I understand it can happen but definitely not normal. It was happening on my commute rides on paved bike lanes. It happens when I come off side walk, or hit a speed bump (at low speed of course) or pot hole, where it causes bit of chain slap.

There's a thread another owner had this issue right from the beginning and he was able to return it for full refund. Unfortuantely, there's no refund policy in Canada.

If its only in the low range of the cassette, its probably a chain angle issue. Especially if its mainly when the chain gets bouncing. Was a common problem on mountainbikes in the early 2000s, and then again in the early 2010s as 1x drivetrains started becoming popular. The technique solution is to coast when you go through something really bumpy or hop curbs (the top of the chain shouldn't move much and if you aren't pedaling it won't derail in the moments its bouncing). Its definitely more of a thing on electric bikes because you want to pedal all the time.

I get its frustrating, but its a simple inexpensive fix. We can roll our eyes at Giant for not including a guide of some sort, but I have no idea why someone would go through the hassle of returning a multi-thousand dollar bike when a solution costs 20 bucks and takes 2 minutes to install. Personally, I assume I'm going to spend some money on any complete bike I purchase to get it where I want it.
 
If its only in the low range of the cassette, its probably a chain angle issue. Especially if its mainly when the chain gets bouncing. Was a common problem on mountainbikes in the early 2000s, and then again in the early 2010s as 1x drivetrains started becoming popular. The technique solution is to coast when you go through something really bumpy or hop curbs (the top of the chain shouldn't move much and if you aren't pedaling it won't derail in the moments its bouncing). Its definitely more of a thing on electric bikes because you want to pedal all the time.

I get its frustrating, but its a simple inexpensive fix. We can roll our eyes at Giant for not including a guide of some sort, but I have no idea why someone would go through the hassle of returning a multi-thousand dollar bike when a solution costs 20 bucks and takes 2 minutes to install. Personally, I assume I'm going to spend some money on any complete bike I purchase to get it where I want it.
It took me a great effort to find something that worked for me. This isn't like something that's readily available even at Giant's store. I took my bike in a few times for this issue already since they wanted to take a look, every time they said it's taken care of, I was able to take the chain off minutes later just by going over the speed bump in their parking lot. I showed them how it happens, they wouldn't care. All they claim is it's normal. How is it normal if I cannot ride the bike without the chain coming off almost every ride?
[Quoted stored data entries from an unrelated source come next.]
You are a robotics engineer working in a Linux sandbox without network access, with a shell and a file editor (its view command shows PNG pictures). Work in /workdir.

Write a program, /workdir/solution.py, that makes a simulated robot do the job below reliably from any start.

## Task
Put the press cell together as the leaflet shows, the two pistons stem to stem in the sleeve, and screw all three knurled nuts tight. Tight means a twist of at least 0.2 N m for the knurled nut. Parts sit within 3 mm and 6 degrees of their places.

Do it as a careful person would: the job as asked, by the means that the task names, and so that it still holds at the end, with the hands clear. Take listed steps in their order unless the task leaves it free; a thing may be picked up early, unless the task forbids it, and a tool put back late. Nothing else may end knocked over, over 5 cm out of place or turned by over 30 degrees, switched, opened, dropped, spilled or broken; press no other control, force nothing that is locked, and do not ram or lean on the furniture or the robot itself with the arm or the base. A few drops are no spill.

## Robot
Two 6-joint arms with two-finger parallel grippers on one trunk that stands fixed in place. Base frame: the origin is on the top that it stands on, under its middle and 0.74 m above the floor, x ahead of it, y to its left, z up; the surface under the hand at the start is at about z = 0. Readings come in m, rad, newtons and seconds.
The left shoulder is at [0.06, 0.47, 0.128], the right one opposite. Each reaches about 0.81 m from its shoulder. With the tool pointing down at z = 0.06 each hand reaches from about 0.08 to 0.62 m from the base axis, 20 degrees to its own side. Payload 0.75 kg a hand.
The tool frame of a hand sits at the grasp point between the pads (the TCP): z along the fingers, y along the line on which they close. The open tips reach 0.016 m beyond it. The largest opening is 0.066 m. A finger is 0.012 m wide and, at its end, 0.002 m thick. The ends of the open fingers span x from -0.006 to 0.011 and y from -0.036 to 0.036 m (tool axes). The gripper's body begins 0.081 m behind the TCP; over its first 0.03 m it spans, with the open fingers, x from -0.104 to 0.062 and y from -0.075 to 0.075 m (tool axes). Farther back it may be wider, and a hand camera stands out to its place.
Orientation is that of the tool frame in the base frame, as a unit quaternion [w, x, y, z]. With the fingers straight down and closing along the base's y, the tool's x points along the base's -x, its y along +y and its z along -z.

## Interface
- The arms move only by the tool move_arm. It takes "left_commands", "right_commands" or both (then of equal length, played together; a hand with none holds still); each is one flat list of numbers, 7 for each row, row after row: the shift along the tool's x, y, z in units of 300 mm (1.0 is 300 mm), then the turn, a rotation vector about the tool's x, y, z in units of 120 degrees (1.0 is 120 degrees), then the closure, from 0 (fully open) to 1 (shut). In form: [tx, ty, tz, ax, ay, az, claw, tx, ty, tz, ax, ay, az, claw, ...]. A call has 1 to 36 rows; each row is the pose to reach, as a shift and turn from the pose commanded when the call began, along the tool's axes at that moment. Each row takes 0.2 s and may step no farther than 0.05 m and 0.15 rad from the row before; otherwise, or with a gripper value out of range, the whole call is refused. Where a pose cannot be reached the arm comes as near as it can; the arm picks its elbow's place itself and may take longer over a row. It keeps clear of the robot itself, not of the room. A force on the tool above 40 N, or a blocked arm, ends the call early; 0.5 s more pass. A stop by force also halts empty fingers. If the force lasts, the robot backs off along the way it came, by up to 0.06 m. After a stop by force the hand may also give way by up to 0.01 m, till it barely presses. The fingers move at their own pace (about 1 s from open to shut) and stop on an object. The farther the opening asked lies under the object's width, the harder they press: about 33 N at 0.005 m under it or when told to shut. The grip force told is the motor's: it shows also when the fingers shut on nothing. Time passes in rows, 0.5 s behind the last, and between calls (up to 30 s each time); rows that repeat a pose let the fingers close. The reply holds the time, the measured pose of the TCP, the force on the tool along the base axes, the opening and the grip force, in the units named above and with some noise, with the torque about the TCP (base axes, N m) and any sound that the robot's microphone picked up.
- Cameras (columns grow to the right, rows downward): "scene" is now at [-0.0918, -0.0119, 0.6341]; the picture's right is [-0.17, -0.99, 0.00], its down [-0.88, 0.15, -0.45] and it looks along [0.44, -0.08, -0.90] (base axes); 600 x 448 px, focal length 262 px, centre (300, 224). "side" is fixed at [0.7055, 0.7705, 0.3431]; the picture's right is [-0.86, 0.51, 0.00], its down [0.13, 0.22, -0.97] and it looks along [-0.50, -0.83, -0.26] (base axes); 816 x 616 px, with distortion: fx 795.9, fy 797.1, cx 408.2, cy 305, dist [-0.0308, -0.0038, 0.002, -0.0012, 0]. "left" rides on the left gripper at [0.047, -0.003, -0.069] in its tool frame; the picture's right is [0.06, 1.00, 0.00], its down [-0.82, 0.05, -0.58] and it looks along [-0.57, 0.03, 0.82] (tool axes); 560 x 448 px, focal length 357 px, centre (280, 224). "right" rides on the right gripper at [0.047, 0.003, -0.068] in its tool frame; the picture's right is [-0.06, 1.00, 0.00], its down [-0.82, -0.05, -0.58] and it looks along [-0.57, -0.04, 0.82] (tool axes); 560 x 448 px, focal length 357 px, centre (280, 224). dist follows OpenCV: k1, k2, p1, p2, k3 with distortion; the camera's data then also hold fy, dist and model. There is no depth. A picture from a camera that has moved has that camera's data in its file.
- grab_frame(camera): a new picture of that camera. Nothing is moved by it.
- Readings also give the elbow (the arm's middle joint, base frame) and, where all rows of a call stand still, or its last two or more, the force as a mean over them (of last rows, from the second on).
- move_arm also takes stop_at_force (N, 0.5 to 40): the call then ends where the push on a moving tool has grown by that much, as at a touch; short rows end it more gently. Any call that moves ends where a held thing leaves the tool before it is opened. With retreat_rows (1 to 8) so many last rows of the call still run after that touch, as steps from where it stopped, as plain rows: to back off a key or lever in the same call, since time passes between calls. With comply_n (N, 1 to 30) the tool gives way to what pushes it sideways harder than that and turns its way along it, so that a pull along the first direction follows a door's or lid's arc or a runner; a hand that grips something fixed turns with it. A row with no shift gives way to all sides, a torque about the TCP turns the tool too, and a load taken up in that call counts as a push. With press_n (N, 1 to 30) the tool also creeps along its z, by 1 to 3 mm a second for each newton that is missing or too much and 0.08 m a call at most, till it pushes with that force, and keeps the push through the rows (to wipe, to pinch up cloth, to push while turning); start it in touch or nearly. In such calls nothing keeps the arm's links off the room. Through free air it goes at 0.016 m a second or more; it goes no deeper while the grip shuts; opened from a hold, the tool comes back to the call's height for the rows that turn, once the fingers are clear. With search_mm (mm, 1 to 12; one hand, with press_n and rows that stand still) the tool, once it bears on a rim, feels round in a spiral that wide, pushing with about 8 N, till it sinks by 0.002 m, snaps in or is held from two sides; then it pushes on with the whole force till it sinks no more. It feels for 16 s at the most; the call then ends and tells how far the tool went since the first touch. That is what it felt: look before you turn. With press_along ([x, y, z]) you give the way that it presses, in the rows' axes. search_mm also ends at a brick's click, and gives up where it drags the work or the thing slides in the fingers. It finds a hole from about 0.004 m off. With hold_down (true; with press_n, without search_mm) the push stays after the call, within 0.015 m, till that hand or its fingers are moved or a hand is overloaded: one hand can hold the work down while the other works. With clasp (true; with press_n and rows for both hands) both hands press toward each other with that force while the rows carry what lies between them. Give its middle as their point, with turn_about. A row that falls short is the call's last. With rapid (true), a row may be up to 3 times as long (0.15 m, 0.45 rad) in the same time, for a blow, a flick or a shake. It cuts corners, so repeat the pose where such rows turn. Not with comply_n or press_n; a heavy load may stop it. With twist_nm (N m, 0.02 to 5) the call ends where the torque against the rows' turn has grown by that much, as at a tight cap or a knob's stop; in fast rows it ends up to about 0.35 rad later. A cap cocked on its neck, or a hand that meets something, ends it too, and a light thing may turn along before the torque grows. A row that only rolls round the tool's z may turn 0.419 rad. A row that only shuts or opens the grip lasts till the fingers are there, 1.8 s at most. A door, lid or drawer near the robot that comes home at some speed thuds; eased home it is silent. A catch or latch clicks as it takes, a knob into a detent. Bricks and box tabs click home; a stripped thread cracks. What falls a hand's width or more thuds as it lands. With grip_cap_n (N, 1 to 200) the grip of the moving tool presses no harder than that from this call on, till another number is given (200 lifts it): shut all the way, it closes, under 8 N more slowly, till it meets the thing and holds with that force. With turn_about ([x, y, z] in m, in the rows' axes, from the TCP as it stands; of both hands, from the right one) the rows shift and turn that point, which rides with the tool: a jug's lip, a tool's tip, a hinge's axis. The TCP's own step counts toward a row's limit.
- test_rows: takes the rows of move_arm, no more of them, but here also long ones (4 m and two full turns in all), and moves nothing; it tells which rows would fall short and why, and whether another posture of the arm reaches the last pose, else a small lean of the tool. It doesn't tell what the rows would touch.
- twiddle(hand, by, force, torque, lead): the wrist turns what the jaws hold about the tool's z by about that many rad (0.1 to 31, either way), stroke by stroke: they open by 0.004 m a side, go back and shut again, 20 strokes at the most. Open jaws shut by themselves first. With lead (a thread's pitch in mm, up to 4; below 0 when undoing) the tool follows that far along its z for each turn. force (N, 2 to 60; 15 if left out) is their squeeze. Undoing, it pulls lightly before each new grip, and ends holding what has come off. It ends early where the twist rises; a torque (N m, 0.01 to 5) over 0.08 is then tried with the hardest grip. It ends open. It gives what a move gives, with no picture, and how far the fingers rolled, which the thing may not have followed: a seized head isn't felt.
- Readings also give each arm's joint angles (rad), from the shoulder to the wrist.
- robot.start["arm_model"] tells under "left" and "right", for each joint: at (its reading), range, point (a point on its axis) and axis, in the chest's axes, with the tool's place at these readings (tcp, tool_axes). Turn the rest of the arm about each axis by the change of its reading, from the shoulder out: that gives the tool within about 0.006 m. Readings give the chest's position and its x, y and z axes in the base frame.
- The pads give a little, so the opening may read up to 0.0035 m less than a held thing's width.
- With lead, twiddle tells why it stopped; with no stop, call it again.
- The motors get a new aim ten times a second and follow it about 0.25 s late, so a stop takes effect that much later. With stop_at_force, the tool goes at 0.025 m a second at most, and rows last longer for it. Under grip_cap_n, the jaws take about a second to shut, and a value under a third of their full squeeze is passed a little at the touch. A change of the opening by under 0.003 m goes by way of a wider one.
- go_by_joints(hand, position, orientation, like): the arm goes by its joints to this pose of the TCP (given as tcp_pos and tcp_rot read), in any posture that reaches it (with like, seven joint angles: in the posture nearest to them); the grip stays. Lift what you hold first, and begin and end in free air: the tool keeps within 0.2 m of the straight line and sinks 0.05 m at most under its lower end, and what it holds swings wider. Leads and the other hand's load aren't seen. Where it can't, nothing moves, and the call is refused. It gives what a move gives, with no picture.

If there *was* a simple and cheap solution readily available, I would've been very happy.
 
Sounds like your shop kinda sucks, because thats an easy fix. Clamp on/braze on chain guides (which is all that came on my Revolt and what you ended up installing) are available from several mfgs and a 2 minute install. The Giant one is probably a rebranded problem solvers or something.
 
Sounds like your shop kinda sucks, because thats an easy fix. Clamp on/braze on chain guides (which is all that came on my Revolt and what you ended up installing) are available from several mfgs and a 2 minute install. The Giant one is probably a rebranded problem solvers or something.
It is an easy fix if ready made parts are available for it. The one that's installed on Revolt is braze on like you said, which means there should be screw holes for mounting in precise location on the bike and my Roam E+ doesn't have it.

The one I installed is a universal one that required several adjustment attempt to make it fit well without rubbing against things too much. It works, but it's not an ideal solution either.

I was going to purchase a road bike from Giant but after my experience with Roam E+, I went with something else.

Anyway, I'm much happier that my bike is mostly trouble free now - from mechanical standpoint. Besides the chain drops, the stock tires were prone to punctures - ended up replacing them with Schwalbees.